Youth Justice Board Toolkit

 Youth Justice Board Toolkit

By Members of the Youth Justice Board

The Toolkit is modeled after the Youth Justice Board program, which is dedicated to bringing the voices of young people into policymaking. The Toolkit contains curriculum and other resources for schools, after-school programs, and not-for-profit organizations that are interested in engaging young people in local policy development.

The Youth Justice Board provides a vehicle for young people to become involved in local policy discourse. In six years of operation, Board members have published four substantive reports presenting recommendations about how policymakers and practitioners can better serve young people in their communities. These reports—based on the unique perspectives of teens whose daily lives are affected by juvenile justice and public safety policies that are often conceived without young people’s input—have led to significant changes in local policies and practices. This Toolkit is a comprehensive resource for organizations that would like to develop programs based on the Youth Justice Board model.
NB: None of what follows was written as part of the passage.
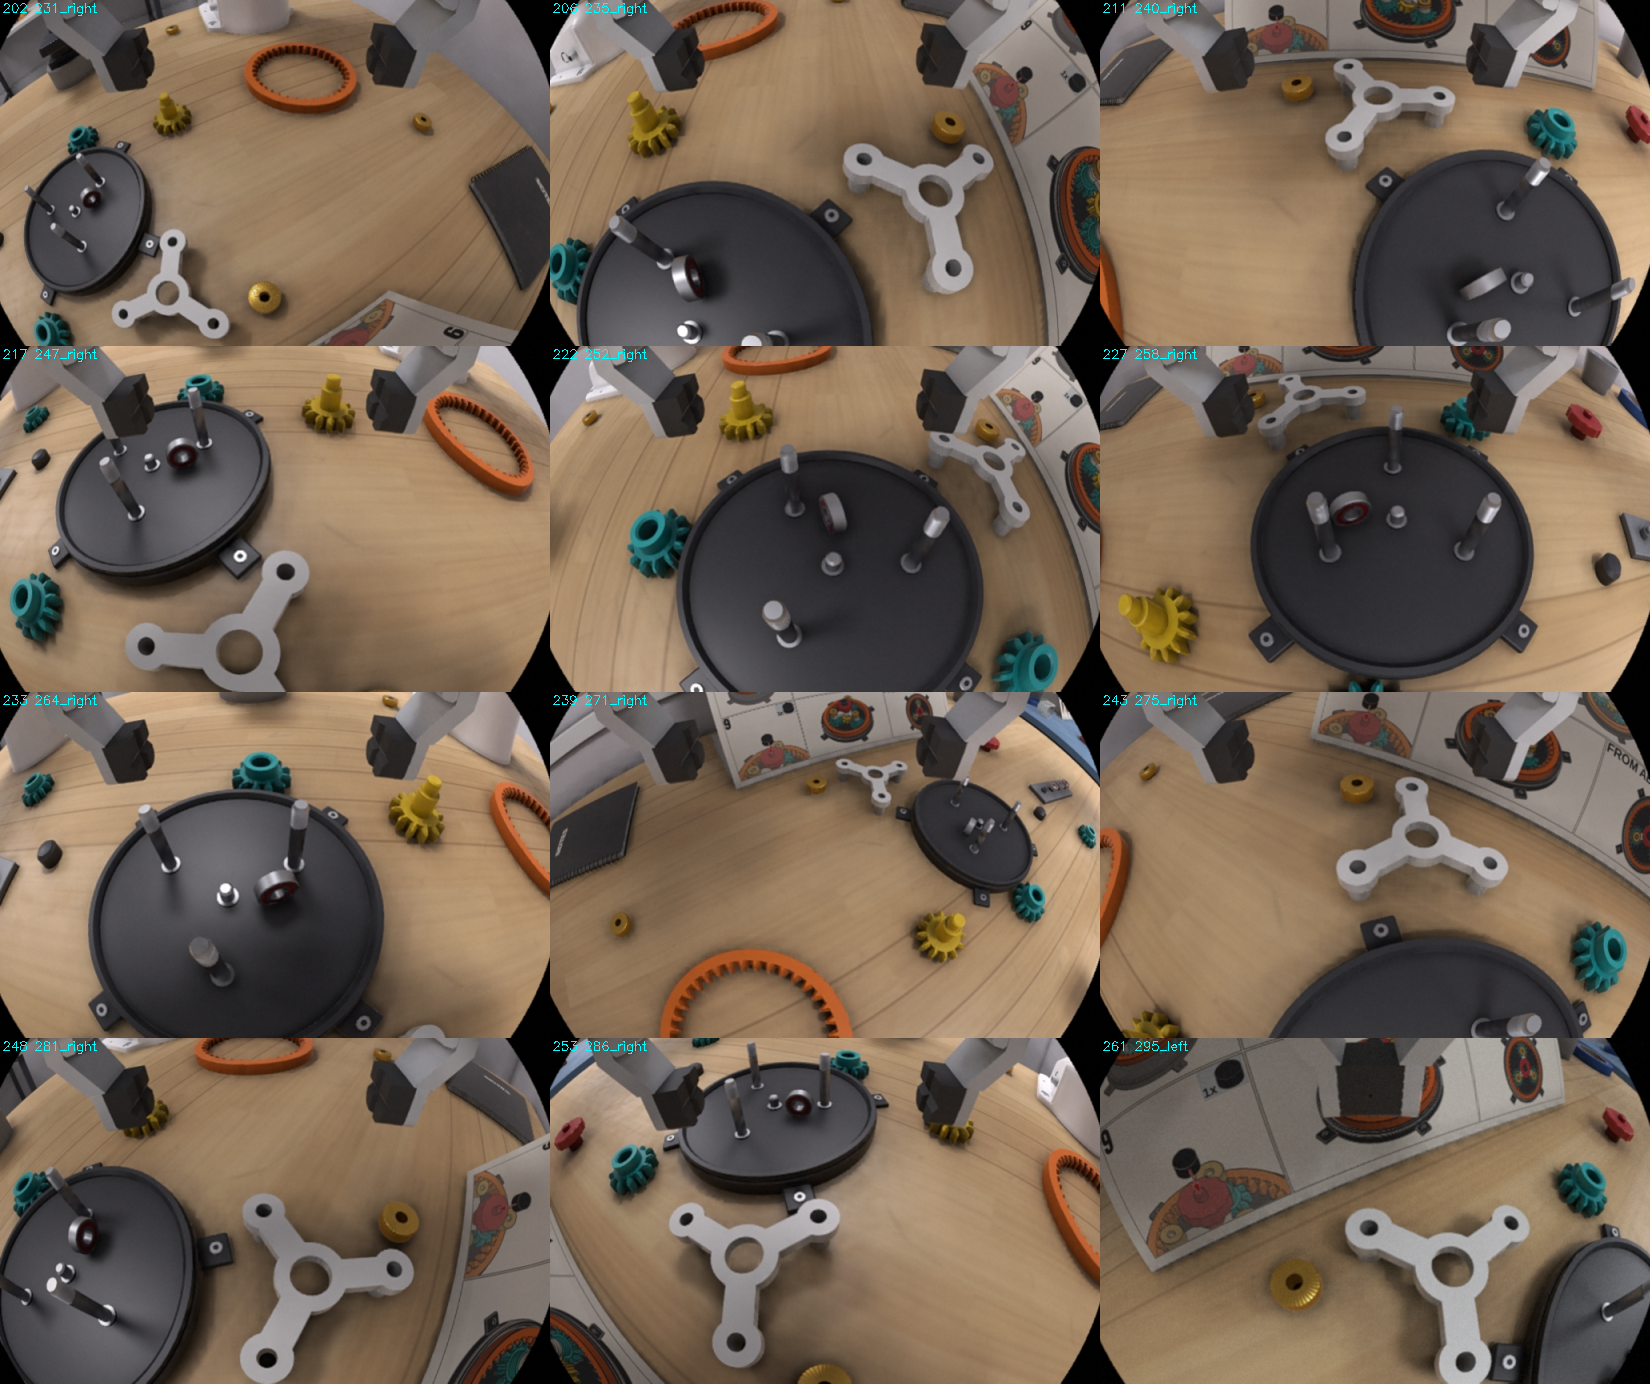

Specifically, this toolkit provides strategies and tools for how to:

  • Select a relevant public policy issue;
  • Recruit young people for the program;
  • Evaluate and fund the program;
  • Educate Board members to be effective researchers, writers, public speakers and advocates;
  • Support Board members’ personal and professional development;
  • Manage program data and information; and
  • Build an alumni network.

The Toolkit provides a timeline and a set of practices, tools, lessons and procedures used by the Youth Justice Board. This is designed to be a flexible resource that can—and should—be adapted to meet the needs of other organizations. For example, the program can operate based on a shorter or longer timeline, or Board members may elect to create a final product other than a written report. Users also may choose to incorporate select session plans into an existing curriculum rather than following the model from start to finish.

The session plans contained in this Toolkit are merely a sample of what should be an ongoing process of debate, learning and engagement designed with the needs of Board members and organizational objectives in mind. The Toolkit is not intended to be static; Toolkit authors encourage and appreciate feedback. What works well? How can the program or session plans be strengthened? How have policymakers responded to the program? The Toolkit will be updated periodically to reflect feedback.